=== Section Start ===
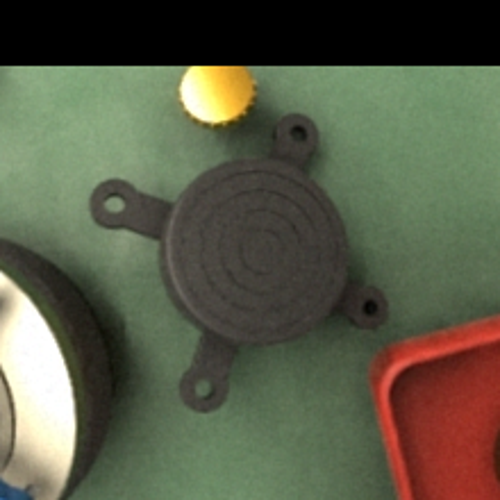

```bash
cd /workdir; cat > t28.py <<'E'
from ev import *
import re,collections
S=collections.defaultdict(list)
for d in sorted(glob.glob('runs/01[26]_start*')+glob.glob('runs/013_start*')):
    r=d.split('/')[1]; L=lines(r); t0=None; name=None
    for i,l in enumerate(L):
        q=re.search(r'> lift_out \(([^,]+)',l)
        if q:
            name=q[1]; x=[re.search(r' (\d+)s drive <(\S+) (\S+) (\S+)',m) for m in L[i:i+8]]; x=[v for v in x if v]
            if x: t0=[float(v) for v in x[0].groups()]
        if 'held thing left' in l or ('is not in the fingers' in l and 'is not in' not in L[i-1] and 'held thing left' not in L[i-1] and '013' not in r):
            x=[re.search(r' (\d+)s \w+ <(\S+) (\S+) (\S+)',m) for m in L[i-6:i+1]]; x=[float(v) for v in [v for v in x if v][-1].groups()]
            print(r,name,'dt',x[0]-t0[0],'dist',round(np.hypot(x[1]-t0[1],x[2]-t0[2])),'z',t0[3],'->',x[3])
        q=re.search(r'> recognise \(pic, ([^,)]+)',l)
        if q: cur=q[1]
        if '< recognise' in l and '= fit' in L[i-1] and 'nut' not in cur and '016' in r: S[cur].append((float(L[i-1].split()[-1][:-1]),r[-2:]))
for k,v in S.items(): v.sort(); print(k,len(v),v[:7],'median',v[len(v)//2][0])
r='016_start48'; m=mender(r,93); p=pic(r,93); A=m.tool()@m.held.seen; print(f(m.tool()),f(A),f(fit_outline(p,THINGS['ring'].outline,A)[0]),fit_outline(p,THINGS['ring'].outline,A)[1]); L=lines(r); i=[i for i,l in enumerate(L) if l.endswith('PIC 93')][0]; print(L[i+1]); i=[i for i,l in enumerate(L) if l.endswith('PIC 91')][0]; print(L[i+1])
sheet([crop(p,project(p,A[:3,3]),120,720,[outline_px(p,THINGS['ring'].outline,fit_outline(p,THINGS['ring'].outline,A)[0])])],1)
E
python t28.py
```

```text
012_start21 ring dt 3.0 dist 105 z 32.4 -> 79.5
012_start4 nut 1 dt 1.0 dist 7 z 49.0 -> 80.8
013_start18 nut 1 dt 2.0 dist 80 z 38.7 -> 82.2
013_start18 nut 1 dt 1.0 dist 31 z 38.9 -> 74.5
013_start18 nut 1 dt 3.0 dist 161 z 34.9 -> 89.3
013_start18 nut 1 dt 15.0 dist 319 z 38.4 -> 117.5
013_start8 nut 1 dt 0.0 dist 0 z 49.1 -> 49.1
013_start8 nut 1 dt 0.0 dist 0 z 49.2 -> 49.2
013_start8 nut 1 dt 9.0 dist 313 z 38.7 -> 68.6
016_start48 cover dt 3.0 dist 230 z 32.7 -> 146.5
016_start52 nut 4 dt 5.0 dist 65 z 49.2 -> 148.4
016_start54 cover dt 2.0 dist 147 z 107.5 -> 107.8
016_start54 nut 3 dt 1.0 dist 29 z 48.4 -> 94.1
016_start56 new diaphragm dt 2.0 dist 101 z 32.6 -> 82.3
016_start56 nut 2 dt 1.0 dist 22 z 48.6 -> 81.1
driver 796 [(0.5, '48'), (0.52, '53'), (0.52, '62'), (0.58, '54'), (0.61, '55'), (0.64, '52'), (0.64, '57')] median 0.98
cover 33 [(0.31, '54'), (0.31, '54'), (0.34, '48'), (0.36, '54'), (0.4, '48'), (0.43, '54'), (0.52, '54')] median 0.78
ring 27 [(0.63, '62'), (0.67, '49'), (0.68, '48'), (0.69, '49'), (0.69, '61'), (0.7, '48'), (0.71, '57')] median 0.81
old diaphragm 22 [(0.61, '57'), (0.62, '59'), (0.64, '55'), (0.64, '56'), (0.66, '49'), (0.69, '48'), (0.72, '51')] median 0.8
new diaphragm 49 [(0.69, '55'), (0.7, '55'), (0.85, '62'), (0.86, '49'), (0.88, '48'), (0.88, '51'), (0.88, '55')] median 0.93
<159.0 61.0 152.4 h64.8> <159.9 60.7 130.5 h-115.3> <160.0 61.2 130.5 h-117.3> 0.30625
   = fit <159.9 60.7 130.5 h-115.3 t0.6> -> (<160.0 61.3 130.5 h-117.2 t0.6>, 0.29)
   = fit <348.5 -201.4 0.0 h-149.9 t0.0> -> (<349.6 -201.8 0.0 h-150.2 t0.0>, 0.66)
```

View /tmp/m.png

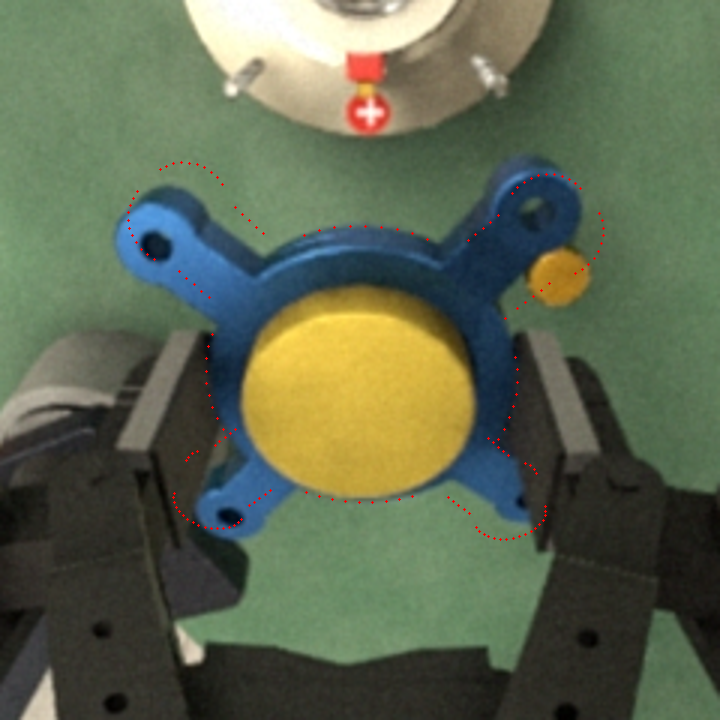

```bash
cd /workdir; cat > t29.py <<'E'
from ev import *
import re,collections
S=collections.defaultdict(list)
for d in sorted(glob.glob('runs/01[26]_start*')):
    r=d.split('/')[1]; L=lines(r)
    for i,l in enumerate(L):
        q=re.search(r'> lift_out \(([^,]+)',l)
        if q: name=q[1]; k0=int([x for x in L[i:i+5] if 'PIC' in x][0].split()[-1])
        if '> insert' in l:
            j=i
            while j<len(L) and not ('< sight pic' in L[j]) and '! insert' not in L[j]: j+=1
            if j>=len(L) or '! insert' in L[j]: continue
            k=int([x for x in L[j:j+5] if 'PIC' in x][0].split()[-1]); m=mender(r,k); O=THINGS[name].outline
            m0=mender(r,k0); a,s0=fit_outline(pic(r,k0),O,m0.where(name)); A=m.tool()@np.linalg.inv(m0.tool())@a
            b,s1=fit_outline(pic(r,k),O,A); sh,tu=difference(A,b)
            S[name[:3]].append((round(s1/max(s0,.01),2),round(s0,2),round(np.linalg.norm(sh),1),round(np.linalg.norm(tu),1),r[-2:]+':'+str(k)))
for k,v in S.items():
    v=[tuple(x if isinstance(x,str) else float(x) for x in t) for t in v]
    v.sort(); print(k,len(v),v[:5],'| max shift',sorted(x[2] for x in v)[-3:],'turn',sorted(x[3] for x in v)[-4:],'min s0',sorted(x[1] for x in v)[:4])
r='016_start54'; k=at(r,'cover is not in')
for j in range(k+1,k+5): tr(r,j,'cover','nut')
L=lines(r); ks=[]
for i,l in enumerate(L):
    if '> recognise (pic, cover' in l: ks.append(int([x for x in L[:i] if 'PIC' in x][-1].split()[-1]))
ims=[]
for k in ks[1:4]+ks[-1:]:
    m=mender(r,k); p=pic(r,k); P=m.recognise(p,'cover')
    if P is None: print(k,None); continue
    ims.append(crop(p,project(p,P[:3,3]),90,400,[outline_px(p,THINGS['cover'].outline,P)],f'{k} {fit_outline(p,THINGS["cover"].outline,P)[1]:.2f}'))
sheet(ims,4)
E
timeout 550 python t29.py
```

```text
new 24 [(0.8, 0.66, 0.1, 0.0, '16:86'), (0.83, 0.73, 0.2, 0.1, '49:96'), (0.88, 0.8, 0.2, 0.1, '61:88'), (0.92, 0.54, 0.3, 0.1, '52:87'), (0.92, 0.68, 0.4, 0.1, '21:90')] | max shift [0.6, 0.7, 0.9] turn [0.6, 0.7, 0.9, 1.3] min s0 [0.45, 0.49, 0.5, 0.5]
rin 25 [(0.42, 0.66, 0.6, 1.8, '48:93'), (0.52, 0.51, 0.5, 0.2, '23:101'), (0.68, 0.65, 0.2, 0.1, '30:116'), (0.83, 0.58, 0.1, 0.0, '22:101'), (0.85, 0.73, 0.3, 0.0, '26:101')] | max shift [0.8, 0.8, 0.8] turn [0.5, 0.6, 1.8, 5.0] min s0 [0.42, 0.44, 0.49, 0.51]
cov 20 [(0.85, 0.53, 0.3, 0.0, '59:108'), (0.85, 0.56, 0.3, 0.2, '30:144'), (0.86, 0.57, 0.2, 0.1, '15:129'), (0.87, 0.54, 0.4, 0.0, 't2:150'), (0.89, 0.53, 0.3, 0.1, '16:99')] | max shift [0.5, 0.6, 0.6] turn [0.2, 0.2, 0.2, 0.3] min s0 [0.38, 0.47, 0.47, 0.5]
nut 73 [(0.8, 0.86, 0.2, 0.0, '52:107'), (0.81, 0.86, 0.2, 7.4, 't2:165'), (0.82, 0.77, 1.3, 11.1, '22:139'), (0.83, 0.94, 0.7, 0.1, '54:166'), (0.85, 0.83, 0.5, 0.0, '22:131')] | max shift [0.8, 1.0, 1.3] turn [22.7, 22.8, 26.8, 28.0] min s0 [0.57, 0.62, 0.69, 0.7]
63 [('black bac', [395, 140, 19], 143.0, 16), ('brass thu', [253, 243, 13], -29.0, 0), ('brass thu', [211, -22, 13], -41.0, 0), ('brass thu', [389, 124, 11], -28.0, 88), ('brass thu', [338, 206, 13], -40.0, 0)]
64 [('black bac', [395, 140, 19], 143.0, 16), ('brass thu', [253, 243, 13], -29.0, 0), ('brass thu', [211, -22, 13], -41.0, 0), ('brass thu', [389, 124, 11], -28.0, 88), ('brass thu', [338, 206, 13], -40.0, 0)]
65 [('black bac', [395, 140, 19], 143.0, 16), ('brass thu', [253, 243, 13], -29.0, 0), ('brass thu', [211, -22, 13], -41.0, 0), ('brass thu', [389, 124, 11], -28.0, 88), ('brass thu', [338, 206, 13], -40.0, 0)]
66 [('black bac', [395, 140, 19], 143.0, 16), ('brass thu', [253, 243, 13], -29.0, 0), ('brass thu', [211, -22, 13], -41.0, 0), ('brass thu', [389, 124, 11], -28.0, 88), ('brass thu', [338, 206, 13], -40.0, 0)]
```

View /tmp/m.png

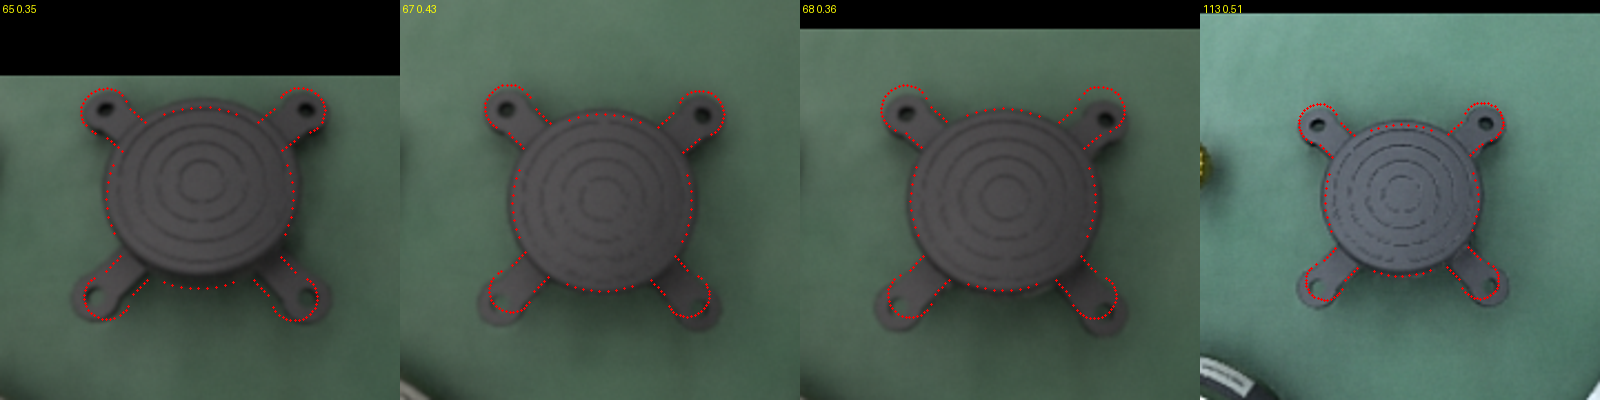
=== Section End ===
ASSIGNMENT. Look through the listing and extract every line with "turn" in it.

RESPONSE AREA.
    v.sort(); print(k,len(v),v[:5],'| max shift',sorted(x[2] for x in v)[-3:],'turn',sorted(x[3] for x in v)[-4:],'min s0',sorted(x[1] for x in v)[:4])
new 24 [(0.8, 0.66, 0.1, 0.0, '16:86'), (0.83, 0.73, 0.2, 0.1, '49:96'), (0.88, 0.8, 0.2, 0.1, '61:88'), (0.92, 0.54, 0.3, 0.1, '52:87'), (0.92, 0.68, 0.4, 0.1, '21:90')] | max shift [0.6, 0.7, 0.9] turn [0.6, 0.7, 0.9, 1.3] min s0 [0.45, 0.49, 0.5, 0.5]
rin 25 [(0.42, 0.66, 0.6, 1.8, '48:93'), (0.52, 0.51, 0.5, 0.2, '23:101'), (0.68, 0.65, 0.2, 0.1, '30:116'), (0.83, 0.58, 0.1, 0.0, '22:101'), (0.85, 0.73, 0.3, 0.0, '26:101')] | max shift [0.8, 0.8, 0.8] turn [0.5, 0.6, 1.8, 5.0] min s0 [0.42, 0.44, 0.49, 0.51]
cov 20 [(0.85, 0.53, 0.3, 0.0, '59:108'), (0.85, 0.56, 0.3, 0.2, '30:144'), (0.86, 0.57, 0.2, 0.1, '15:129'), (0.87, 0.54, 0.4, 0.0, 't2:150'), (0.89, 0.53, 0.3, 0.1, '16:99')] | max shift [0.5, 0.6, 0.6] turn [0.2, 0.2, 0.2, 0.3] min s0 [0.38, 0.47, 0.47, 0.5]
nut 73 [(0.8, 0.86, 0.2, 0.0, '52:107'), (0.81, 0.86, 0.2, 7.4, 't2:165'), (0.82, 0.77, 1.3, 11.1, '22:139'), (0.83, 0.94, 0.7, 0.1, '54:166'), (0.85, 0.83, 0.5, 0.0, '22:131')] | max shift [0.8, 1.0, 1.3] turn [22.7, 22.8, 26.8, 28.0] min s0 [0.57, 0.62, 0.69, 0.7]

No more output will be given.